UNEP Executive Director and UN Under-Secretary-General Achim Steiner said: “India, Brazil, Mexico and others may face rising environmental damage and health problems if e-waste recycling is left to the vagaries of the informal sector.”
The report was co-authored by the Swiss EMPA, Umicore and the United Nations University (UNU), part of the global think tank StEP (Solving the E-waste Problem).
The report says:
* Global e-waste generation is growing by about 40 million tons a year
* Manufacturing mobile phones and personal computers consumes three percent of the gold and silver mined worldwide each year, 13 percent of the palladium and 15 percent of cobalt
* Modern electronics contain up to 60 different elements — many valuable, some hazardous, and some both
* Carbon dioxide emissions from the mining and production of copper and precious and rare metals used in electrical and electronic equipment are estimated at over 23 million tonnes
* Globally, more than a billion mobile phones were sold in 2007, up from 896 million in 2006
The report suggests critical e-scrap like circuit boards or batteries be sent to certified end-processors from poor countries that lacked the ability to process them. The report’s authors praised a pilot project in Bangalore to transform the operations of informal e-waste collection and management.

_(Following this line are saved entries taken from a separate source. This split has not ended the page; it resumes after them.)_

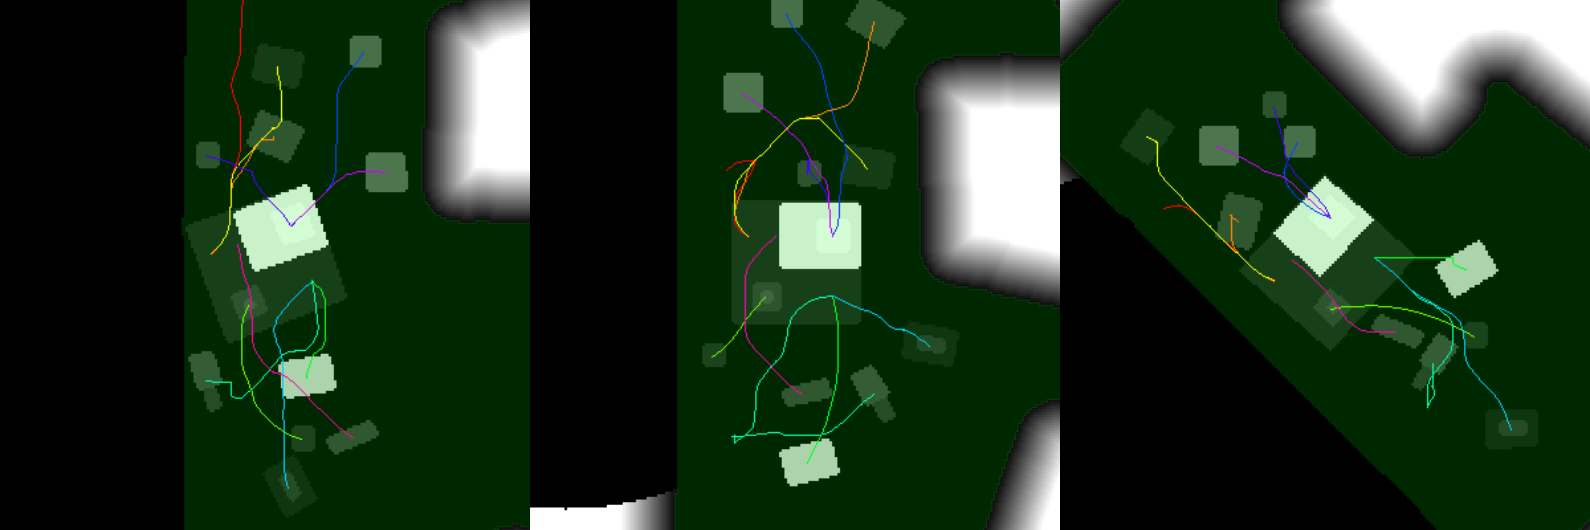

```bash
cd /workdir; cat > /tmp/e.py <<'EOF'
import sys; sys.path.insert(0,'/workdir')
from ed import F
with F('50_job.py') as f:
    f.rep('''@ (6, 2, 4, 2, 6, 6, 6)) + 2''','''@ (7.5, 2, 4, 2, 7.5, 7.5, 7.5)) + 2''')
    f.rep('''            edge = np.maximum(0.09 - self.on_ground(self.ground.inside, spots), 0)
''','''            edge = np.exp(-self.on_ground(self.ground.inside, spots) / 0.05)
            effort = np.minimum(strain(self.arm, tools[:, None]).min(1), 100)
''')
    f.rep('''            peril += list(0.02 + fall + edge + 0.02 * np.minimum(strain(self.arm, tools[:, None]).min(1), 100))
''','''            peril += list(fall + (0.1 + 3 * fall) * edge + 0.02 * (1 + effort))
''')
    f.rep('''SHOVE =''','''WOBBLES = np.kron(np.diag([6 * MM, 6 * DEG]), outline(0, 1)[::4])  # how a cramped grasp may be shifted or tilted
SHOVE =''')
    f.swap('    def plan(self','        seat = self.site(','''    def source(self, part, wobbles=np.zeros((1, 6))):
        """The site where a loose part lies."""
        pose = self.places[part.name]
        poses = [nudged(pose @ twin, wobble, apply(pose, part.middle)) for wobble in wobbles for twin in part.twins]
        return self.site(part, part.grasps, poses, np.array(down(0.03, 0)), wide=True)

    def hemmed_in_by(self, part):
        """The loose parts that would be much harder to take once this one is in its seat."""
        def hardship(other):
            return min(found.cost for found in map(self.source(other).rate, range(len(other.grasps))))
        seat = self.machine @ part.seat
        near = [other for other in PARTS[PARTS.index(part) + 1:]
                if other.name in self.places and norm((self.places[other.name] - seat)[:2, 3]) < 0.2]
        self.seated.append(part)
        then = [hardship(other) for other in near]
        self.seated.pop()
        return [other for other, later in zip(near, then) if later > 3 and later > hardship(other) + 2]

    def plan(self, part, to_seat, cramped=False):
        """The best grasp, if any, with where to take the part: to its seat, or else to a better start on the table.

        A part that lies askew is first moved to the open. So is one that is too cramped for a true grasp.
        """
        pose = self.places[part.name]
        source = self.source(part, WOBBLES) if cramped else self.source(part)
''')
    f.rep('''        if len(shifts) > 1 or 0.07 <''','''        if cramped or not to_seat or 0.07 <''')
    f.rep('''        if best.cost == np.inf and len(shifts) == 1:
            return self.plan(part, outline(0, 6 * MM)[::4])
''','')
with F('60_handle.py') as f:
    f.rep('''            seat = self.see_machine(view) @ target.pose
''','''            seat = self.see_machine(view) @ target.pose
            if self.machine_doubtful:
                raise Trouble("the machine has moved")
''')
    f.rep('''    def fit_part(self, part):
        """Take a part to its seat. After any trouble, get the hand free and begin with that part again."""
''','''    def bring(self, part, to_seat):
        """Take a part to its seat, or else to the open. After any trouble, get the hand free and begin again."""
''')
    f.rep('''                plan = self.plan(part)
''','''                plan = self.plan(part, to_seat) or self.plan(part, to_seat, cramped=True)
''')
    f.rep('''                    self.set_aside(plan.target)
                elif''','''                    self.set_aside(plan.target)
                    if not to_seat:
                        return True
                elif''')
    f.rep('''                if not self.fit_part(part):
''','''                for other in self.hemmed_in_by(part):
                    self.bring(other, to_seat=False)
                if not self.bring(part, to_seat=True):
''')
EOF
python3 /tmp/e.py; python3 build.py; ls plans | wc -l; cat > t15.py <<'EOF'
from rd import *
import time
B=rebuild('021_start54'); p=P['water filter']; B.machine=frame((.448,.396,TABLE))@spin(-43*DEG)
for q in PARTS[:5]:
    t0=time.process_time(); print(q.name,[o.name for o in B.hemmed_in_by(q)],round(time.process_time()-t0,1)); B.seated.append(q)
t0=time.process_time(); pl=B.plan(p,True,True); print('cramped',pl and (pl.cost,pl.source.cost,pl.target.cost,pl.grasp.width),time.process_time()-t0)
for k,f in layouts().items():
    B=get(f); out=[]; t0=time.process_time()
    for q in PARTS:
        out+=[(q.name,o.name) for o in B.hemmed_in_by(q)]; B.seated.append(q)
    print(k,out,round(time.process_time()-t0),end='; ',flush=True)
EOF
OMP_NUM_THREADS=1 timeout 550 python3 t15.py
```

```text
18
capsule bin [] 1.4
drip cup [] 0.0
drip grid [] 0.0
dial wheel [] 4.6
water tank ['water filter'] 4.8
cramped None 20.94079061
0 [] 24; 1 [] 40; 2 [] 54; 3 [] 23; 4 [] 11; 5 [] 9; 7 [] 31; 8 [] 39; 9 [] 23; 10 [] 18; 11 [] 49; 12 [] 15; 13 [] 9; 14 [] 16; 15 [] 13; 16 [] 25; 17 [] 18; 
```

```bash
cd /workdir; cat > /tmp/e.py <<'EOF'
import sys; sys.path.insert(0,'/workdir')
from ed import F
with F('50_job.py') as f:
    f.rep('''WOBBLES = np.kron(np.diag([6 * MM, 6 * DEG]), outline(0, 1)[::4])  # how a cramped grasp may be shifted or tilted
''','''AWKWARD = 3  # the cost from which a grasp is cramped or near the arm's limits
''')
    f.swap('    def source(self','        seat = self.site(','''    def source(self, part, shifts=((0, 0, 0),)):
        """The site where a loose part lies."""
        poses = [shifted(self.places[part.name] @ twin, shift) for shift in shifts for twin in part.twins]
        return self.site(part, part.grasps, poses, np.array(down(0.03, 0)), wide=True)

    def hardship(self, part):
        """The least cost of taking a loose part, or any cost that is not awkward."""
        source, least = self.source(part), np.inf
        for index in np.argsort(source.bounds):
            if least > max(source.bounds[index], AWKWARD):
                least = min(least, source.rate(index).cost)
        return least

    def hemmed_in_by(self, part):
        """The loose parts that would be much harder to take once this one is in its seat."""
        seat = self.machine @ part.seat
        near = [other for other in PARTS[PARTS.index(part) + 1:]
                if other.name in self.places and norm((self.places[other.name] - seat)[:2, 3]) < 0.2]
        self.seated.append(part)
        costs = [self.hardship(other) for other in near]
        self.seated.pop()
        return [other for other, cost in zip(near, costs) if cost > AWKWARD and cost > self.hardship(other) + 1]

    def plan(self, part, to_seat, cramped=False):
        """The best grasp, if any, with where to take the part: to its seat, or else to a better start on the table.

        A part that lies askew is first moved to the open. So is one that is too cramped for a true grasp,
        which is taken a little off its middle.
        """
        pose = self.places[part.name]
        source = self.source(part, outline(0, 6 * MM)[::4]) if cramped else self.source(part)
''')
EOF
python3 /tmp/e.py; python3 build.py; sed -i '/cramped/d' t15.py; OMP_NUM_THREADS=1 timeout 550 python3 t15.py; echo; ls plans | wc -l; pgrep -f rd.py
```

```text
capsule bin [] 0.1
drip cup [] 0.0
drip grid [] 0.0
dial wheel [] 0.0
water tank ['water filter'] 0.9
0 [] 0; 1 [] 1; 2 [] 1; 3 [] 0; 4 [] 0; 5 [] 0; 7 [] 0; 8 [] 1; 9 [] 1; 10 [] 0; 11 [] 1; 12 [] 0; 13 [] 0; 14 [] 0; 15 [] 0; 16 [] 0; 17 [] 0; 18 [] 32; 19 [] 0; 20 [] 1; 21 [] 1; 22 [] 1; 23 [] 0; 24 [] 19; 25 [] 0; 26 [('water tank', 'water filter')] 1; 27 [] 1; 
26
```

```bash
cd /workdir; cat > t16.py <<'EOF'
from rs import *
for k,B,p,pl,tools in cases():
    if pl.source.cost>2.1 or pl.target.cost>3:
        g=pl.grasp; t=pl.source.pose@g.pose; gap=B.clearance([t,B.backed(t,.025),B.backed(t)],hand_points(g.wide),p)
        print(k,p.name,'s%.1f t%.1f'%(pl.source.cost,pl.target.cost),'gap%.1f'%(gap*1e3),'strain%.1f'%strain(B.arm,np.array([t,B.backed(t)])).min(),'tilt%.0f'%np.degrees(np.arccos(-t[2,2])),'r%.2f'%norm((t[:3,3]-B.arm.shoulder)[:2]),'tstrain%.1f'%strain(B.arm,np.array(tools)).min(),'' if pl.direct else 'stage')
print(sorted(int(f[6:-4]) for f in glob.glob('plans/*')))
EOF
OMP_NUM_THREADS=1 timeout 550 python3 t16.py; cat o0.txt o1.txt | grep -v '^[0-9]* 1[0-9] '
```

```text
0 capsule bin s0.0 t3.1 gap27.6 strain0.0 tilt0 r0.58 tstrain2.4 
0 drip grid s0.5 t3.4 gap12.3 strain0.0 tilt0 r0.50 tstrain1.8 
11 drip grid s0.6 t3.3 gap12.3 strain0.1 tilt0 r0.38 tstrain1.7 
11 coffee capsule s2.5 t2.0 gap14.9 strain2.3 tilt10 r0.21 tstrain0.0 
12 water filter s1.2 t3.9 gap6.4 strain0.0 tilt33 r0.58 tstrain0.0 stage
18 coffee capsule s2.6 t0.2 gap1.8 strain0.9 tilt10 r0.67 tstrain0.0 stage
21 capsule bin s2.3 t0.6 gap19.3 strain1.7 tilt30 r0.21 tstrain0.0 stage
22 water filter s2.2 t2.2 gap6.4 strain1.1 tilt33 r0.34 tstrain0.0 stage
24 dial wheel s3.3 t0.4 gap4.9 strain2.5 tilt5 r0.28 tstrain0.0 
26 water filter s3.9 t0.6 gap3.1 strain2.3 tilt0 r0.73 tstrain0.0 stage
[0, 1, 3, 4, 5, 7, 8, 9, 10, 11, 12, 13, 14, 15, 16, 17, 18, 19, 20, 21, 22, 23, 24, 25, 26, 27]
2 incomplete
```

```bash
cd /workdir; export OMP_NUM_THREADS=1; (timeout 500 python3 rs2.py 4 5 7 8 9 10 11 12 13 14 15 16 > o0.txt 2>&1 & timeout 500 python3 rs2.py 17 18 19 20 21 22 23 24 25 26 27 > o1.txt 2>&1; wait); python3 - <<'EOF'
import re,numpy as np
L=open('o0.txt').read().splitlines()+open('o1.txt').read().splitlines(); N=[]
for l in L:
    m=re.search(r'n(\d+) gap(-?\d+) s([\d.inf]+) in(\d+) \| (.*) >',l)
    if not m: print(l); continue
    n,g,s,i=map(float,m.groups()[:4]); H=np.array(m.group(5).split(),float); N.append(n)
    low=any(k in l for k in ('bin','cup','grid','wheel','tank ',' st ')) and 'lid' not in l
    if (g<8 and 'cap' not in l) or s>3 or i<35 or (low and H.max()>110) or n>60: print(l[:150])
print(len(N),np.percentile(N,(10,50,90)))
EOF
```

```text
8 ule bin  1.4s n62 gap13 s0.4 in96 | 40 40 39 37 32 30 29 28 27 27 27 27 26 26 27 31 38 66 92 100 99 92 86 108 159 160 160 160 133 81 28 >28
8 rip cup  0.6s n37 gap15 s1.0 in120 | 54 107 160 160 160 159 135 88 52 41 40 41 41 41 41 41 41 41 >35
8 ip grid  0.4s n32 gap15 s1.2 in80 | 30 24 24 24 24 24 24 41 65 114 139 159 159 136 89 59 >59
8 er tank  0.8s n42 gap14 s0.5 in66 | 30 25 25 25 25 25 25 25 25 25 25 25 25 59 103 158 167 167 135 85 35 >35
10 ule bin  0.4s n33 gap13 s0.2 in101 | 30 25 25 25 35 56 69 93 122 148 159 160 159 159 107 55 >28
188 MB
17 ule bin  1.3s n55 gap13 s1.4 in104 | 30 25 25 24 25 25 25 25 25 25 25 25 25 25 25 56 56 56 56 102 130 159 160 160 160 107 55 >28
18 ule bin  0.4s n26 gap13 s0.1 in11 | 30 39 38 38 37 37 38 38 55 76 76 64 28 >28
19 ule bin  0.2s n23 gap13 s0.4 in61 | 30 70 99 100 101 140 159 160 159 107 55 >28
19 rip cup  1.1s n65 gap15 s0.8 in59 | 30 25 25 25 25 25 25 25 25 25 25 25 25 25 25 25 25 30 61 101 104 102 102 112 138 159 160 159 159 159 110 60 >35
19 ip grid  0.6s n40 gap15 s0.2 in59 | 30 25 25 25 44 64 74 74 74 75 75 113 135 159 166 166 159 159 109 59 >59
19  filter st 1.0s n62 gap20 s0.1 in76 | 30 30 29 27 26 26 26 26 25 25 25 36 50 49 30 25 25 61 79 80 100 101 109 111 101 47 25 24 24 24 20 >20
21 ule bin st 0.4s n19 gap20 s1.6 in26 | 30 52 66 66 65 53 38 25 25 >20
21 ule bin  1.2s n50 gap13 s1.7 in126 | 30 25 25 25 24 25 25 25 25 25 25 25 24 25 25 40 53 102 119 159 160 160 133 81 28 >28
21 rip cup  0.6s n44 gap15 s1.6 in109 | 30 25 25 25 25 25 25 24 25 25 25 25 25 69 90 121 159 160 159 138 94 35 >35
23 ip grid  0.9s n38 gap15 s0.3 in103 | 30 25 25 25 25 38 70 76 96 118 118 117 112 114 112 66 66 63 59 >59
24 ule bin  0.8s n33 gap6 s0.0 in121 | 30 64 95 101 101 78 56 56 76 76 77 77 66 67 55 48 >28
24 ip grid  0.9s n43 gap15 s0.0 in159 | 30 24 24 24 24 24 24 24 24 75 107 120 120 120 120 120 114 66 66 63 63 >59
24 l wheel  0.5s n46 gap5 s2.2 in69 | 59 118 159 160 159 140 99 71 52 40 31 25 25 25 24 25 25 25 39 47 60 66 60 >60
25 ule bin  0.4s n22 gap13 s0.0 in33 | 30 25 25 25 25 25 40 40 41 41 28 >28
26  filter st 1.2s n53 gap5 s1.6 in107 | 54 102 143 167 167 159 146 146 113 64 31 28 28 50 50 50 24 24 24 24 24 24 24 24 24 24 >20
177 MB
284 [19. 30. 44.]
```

UNU Rector and UN Under-Secretary General Konrad Osterwalder said: “The challenge of dealing with e-waste represents an important step in the transition to a green economy.
“This report outlines smart new technologies and mechanisms which, combined with national and international policies, can transform waste into assets, creating new businesses with decent green jobs. In the process, countries can help cut pollution linked with mining and manufacturing, and with the disposal of old devices.”